4. Section 7 of the Partnership Agreement shall be deleted in its entirety and amended to read as follows:
7. Loan Arrangements. Pursuant to (a) the Amended and Restated Credit Agreement, dated as of November 5, 1999, as amended as of July 25, 2000, December 19, 2001, March 28, 2002, March 28, 2003 and as of December 9, 2004 (the “Term Credit Agreement”) and (b) the Credit Agreement, dated as of March 28, 2003, as amended as of December 9, 2004 (the “Revolving Credit Agreement” and together with the Term Credit Agreement, the “Credit Agreement”), each among Universal City Development Partners, Ltd. (“UCDP”), the banks listed therein and JPMorgan Chase Bank, as administrative agent and collateral agent, HII as general partner of UCDP, as debtor, is subject to certain obligations and restrictions. If the HII causes UCDP to enter into loan arrangements which are different than the Credit Agreement, the Partners agree to act reasonably to modify those provisions of this Agreement which were drafted to reflect the Credit Agreement so as to reflect such loan arrangements.
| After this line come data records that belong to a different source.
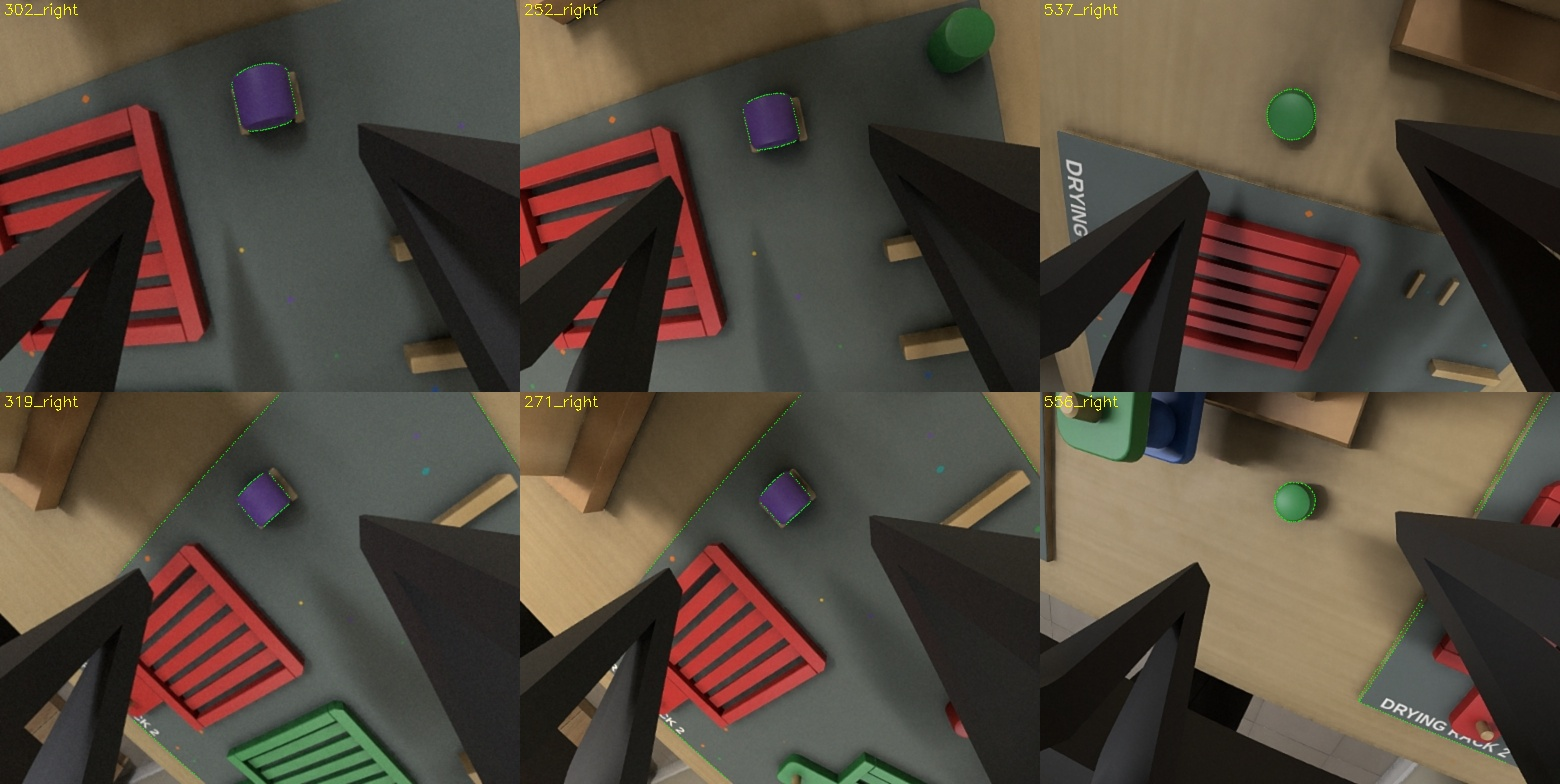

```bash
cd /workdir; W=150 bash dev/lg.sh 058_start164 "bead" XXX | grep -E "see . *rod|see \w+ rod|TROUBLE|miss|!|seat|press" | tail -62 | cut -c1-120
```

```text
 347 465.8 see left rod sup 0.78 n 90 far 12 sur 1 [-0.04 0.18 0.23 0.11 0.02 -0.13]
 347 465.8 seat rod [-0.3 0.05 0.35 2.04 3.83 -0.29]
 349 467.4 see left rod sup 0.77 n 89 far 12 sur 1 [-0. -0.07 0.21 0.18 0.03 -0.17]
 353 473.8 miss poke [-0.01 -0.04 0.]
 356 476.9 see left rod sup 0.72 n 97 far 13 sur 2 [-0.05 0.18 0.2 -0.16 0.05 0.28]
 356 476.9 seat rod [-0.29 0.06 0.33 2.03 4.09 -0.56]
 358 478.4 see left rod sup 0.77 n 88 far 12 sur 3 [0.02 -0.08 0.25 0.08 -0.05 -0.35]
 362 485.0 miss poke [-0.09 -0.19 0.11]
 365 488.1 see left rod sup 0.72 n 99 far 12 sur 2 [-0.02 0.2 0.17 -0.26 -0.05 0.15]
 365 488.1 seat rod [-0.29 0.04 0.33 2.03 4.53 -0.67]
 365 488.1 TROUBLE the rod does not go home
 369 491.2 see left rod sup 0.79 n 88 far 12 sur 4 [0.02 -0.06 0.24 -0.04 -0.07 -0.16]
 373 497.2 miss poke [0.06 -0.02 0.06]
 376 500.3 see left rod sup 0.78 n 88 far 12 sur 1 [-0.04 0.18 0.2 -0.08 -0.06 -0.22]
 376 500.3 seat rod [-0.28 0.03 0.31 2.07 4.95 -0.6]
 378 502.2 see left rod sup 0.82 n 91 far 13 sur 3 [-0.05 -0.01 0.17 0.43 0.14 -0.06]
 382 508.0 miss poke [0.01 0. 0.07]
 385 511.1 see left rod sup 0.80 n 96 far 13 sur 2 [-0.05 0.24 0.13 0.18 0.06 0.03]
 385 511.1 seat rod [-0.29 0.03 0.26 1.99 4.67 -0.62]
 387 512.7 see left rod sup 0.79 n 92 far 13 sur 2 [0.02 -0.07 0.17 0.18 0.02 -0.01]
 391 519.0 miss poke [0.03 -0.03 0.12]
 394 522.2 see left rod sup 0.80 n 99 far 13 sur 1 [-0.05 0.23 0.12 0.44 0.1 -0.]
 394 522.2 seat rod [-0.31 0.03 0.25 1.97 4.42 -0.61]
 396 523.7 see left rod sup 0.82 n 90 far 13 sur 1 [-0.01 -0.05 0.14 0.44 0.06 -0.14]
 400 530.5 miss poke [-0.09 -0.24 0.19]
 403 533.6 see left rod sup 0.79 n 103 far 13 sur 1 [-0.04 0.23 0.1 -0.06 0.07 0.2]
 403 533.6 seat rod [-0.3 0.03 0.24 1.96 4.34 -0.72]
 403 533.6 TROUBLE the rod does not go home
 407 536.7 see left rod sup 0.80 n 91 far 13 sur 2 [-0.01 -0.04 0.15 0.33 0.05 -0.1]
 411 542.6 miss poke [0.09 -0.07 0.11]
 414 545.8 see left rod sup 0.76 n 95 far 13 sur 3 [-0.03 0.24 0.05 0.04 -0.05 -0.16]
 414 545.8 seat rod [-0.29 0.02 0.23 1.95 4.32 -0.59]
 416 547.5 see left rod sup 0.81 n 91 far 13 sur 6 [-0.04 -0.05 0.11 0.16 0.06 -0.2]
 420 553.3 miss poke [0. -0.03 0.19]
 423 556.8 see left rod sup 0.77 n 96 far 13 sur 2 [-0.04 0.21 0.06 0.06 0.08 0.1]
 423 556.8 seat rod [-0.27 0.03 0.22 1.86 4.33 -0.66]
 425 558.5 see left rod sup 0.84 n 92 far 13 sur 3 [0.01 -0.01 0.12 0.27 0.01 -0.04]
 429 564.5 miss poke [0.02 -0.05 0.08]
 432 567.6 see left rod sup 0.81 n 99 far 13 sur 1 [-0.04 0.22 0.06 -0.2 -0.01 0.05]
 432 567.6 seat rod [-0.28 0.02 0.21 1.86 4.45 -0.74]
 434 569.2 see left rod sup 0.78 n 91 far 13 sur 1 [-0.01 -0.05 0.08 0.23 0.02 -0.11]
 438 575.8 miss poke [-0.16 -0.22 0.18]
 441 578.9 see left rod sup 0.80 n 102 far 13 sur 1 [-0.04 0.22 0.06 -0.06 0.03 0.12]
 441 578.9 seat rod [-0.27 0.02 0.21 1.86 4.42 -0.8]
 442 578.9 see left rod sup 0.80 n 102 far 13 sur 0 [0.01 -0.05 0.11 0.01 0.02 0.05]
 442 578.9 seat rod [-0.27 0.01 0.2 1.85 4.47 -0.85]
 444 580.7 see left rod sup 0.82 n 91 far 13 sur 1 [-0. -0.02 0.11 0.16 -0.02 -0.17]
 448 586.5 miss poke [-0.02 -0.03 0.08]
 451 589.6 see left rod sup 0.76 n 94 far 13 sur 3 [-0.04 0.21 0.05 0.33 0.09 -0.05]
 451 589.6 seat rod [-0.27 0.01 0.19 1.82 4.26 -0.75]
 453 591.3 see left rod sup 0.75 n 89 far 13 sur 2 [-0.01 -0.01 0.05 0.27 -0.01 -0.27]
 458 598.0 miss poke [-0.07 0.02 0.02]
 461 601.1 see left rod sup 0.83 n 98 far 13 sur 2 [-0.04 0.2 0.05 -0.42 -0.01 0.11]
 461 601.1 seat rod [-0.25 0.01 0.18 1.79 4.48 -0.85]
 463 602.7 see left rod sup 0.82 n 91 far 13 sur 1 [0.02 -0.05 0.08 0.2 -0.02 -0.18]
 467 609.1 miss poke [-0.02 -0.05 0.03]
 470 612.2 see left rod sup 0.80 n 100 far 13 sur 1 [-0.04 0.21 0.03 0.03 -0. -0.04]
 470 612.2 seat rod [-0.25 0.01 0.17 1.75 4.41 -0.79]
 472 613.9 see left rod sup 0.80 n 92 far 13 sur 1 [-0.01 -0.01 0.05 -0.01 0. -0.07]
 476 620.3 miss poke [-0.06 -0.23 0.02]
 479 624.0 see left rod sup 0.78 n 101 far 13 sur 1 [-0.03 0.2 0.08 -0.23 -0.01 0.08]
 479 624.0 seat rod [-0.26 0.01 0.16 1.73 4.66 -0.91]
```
5. Section 11 of the Partnership Agreement shall be amended to (a) delete the reference to “Blackstone UTP A” and replace it with a reference to “Blackstone Capital Partners A,” (b) delete the reference to “Blackstone UTP” and replace it with a reference to “Blackstone Capital Partners” and (c) delete the second and third sentences in their entirety and insert the following sentences in their place, “The Blackstone Representatives are Xxxxxx X. Xxxxxx, Xxxxx X. Xxxxxxxxx and Xxx X. Xxxxxxxx. The Universal Representatives are Xxxxxx X. Xxxxxxxx, Xxxxxxx Xxxxxxxx and Xxxx Xxxxxxx.”
6. Section 11 of the Partnership Agreement shall be further amended to add the following language at the end of that Section:
“The Representatives shall have the authority to appoint and terminate officers of the Partnership and retain and terminate employees, agents and consultants of the Partnership and to delegate such duties to any such officers, employees, agents and consultants as the Representatives deem appropriate, including the power, acting individually or jointly, to represent and bind the Partnership in all matters, in accordance with the scope of their respective duties.”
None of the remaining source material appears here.